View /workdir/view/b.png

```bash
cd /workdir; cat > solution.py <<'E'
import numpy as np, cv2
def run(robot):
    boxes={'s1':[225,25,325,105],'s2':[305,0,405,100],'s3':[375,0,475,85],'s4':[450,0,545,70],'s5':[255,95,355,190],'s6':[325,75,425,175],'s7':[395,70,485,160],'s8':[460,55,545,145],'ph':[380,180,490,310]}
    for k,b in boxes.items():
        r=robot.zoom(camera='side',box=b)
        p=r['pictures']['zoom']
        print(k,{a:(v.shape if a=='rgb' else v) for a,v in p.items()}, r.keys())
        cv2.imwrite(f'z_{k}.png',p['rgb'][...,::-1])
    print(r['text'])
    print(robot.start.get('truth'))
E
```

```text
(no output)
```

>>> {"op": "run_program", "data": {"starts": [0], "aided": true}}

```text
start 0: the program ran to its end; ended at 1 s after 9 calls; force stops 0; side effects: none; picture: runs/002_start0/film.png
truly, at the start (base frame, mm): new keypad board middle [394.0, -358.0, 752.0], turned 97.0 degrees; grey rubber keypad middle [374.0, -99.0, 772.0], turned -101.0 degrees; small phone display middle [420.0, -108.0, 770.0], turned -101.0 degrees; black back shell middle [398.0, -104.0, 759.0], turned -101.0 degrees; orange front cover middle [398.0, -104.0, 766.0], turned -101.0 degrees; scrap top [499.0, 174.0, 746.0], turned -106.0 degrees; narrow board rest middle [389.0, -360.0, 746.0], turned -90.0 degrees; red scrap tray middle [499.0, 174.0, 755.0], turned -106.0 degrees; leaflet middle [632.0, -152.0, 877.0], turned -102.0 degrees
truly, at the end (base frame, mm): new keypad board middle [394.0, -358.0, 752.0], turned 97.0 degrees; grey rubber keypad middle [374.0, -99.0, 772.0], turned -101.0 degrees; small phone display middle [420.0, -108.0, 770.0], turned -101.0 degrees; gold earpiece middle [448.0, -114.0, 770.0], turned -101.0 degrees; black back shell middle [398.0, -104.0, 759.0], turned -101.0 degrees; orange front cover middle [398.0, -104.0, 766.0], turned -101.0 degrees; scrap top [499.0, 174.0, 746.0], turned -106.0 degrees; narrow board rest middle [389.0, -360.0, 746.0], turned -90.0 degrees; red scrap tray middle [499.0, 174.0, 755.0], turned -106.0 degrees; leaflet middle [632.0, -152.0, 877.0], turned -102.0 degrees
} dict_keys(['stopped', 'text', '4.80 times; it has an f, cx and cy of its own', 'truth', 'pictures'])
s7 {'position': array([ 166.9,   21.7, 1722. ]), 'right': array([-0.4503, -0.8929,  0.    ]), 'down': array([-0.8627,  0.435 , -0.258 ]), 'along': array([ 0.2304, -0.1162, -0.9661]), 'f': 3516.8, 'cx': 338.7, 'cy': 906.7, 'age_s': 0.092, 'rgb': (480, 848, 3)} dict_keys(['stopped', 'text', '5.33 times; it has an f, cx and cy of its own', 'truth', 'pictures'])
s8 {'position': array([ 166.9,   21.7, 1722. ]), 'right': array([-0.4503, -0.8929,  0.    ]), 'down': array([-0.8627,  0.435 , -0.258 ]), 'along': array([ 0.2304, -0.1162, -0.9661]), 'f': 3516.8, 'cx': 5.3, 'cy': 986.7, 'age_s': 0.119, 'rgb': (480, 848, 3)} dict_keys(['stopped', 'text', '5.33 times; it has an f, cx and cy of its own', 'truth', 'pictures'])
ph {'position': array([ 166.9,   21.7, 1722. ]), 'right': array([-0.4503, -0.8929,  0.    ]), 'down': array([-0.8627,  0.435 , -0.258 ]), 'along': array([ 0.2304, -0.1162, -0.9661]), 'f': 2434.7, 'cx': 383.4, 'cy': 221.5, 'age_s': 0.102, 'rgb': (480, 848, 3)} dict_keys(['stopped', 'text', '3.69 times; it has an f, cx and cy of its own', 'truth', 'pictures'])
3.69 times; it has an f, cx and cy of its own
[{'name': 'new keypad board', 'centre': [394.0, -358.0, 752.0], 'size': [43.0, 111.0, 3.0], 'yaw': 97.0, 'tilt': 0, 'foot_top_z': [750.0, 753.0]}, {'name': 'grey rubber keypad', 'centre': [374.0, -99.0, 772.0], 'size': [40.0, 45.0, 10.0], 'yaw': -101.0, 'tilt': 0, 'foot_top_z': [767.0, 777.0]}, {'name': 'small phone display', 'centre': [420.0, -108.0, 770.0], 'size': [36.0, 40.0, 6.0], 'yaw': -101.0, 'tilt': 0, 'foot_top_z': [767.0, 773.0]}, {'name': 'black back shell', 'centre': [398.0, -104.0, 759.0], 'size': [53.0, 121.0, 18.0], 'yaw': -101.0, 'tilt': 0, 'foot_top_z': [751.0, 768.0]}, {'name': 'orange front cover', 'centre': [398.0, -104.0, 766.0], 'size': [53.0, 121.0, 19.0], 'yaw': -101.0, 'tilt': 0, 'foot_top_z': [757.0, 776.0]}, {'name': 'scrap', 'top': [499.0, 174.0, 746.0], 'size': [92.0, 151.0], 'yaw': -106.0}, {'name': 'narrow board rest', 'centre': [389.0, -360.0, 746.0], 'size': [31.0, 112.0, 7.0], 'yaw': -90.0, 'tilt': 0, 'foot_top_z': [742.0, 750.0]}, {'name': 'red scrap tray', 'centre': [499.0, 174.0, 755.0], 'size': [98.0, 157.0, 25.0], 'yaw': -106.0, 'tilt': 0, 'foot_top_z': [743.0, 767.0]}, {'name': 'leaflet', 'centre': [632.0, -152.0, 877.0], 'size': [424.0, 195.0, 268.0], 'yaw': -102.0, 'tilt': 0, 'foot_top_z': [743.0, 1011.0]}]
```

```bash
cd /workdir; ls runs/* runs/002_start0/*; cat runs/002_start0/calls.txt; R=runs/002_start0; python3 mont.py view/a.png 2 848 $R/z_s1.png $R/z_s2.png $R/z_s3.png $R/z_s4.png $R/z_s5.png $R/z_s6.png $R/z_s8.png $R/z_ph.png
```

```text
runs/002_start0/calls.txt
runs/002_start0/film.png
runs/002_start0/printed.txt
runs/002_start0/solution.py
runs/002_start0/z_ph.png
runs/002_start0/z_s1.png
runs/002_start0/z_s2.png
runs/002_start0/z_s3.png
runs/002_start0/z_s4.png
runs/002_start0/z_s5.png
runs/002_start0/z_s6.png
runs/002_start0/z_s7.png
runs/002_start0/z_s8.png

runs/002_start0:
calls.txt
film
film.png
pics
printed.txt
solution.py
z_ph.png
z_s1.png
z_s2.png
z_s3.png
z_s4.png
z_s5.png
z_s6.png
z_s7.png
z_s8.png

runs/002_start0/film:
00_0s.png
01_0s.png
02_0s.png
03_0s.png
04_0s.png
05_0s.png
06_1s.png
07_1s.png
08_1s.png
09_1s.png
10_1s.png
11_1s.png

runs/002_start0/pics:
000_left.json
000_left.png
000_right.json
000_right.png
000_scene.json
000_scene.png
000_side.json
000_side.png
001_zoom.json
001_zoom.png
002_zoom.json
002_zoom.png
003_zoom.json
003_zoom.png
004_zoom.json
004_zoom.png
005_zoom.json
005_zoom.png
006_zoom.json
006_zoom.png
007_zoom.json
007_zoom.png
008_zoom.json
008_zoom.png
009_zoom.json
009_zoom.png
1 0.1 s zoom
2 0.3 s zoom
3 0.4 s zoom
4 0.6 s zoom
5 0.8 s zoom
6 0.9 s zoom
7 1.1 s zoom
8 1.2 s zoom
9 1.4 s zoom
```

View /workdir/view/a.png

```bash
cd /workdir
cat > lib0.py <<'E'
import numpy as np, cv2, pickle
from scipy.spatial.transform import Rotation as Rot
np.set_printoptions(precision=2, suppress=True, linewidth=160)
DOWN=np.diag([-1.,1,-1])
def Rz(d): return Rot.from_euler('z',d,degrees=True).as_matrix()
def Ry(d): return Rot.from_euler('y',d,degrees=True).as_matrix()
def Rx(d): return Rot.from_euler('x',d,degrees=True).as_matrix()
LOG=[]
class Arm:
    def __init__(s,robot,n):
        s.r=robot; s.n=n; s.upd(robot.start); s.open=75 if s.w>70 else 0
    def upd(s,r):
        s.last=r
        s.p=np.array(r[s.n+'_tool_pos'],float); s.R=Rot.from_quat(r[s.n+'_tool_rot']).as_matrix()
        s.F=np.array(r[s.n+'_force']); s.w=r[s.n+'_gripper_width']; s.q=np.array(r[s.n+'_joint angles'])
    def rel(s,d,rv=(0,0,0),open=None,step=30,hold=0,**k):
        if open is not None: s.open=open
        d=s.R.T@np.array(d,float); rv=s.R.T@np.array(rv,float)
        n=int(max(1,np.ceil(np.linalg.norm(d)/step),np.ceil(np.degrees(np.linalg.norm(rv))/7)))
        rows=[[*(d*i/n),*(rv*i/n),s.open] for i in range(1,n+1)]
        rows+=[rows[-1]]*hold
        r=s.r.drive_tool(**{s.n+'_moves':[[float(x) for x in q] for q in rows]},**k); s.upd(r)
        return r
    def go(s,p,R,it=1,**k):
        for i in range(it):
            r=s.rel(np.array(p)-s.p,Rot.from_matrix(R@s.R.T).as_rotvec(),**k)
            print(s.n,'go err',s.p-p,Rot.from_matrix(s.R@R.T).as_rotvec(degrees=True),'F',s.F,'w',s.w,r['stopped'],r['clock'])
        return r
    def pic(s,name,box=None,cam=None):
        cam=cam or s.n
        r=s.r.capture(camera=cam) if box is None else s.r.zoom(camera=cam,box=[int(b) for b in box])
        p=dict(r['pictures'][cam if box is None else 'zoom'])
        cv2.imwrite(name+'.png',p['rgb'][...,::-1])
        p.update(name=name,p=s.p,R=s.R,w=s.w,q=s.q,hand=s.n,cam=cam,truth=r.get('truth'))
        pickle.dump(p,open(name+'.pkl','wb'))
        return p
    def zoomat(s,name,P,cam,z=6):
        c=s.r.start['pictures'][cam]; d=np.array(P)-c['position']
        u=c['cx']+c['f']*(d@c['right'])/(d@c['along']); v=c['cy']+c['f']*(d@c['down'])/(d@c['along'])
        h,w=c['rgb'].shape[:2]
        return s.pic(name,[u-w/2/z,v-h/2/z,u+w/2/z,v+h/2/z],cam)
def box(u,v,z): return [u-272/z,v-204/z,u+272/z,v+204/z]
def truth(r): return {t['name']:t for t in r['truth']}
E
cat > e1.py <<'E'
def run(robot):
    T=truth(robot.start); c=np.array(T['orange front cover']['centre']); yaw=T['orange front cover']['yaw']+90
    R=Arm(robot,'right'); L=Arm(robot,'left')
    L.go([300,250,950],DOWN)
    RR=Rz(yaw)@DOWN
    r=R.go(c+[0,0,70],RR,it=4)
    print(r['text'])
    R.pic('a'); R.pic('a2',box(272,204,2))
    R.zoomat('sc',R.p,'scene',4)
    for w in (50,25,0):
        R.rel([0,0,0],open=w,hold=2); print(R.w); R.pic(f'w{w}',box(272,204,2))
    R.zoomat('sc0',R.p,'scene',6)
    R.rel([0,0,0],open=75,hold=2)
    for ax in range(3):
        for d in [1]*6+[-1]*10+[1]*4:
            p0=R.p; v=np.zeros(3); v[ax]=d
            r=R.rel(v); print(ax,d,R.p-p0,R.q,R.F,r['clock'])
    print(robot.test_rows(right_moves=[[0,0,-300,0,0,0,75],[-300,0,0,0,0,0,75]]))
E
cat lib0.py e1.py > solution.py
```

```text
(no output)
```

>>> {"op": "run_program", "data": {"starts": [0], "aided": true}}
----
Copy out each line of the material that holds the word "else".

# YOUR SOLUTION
        print(k,{a:(v.shape if a=='rgb' else v) for a,v in p.items()}, r.keys())
        s.r=robot; s.n=n; s.upd(robot.start); s.open=75 if s.w>70 else 0
        r=s.r.capture(camera=cam) if box is None else s.r.zoom(camera=cam,box=[int(b) for b in box])
        p=dict(r['pictures'][cam if box is None else 'zoom'])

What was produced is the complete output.